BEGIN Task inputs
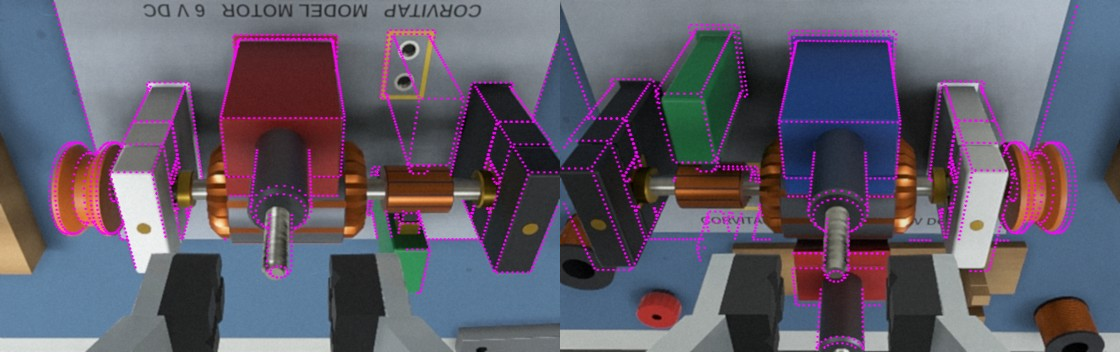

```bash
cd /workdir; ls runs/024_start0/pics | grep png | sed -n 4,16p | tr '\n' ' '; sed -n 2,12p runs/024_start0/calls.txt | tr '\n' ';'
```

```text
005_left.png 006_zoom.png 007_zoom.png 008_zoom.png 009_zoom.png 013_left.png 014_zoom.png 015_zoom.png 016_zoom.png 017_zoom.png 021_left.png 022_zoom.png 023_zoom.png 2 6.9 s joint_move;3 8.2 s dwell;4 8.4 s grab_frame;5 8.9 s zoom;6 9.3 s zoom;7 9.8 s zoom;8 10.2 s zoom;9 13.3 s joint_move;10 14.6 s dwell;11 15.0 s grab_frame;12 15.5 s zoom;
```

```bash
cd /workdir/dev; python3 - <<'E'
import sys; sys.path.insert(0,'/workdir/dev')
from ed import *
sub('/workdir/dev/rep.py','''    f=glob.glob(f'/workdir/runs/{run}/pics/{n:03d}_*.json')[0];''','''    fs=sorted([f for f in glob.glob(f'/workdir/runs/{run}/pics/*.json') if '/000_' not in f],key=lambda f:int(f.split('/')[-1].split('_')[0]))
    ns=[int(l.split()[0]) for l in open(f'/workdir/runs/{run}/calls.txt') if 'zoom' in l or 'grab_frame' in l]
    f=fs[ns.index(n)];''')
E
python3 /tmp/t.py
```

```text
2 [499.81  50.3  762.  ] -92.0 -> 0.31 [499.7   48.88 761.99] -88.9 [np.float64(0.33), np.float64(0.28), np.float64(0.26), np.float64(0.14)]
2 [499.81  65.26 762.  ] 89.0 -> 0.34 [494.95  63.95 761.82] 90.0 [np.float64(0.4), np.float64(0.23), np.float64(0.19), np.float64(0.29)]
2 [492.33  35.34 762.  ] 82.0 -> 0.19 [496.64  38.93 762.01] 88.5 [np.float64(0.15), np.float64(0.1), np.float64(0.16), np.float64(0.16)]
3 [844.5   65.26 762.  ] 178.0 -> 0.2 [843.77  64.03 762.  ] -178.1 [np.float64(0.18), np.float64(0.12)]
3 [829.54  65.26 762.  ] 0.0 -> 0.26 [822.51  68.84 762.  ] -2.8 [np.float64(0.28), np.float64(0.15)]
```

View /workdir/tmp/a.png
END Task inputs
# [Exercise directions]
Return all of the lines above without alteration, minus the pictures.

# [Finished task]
```bash
cd /workdir; ls runs/024_start0/pics | grep png | sed -n 4,16p | tr '\n' ' '; sed -n 2,12p runs/024_start0/calls.txt | tr '\n' ';'
```

```text
005_left.png 006_zoom.png 007_zoom.png 008_zoom.png 009_zoom.png 013_left.png 014_zoom.png 015_zoom.png 016_zoom.png 017_zoom.png 021_left.png 022_zoom.png 023_zoom.png 2 6.9 s joint_move;3 8.2 s dwell;4 8.4 s grab_frame;5 8.9 s zoom;6 9.3 s zoom;7 9.8 s zoom;8 10.2 s zoom;9 13.3 s joint_move;10 14.6 s dwell;11 15.0 s grab_frame;12 15.5 s zoom;
```

```bash
cd /workdir/dev; python3 - <<'E'
import sys; sys.path.insert(0,'/workdir/dev')
from ed import *
sub('/workdir/dev/rep.py','''    f=glob.glob(f'/workdir/runs/{run}/pics/{n:03d}_*.json')[0];''','''    fs=sorted([f for f in glob.glob(f'/workdir/runs/{run}/pics/*.json') if '/000_' not in f],key=lambda f:int(f.split('/')[-1].split('_')[0]))
    ns=[int(l.split()[0]) for l in open(f'/workdir/runs/{run}/calls.txt') if 'zoom' in l or 'grab_frame' in l]
    f=fs[ns.index(n)];''')
E
python3 /tmp/t.py
```

```text
2 [499.81  50.3  762.  ] -92.0 -> 0.31 [499.7   48.88 761.99] -88.9 [np.float64(0.33), np.float64(0.28), np.float64(0.26), np.float64(0.14)]
2 [499.81  65.26 762.  ] 89.0 -> 0.34 [494.95  63.95 761.82] 90.0 [np.float64(0.4), np.float64(0.23), np.float64(0.19), np.float64(0.29)]
2 [492.33  35.34 762.  ] 82.0 -> 0.19 [496.64  38.93 762.01] 88.5 [np.float64(0.15), np.float64(0.1), np.float64(0.16), np.float64(0.16)]
3 [844.5   65.26 762.  ] 178.0 -> 0.2 [843.77  64.03 762.  ] -178.1 [np.float64(0.18), np.float64(0.12)]
3 [829.54  65.26 762.  ] 0.0 -> 0.26 [822.51  68.84 762.  ] -2.8 [np.float64(0.28), np.float64(0.15)]
```

View /workdir/tmp/a.png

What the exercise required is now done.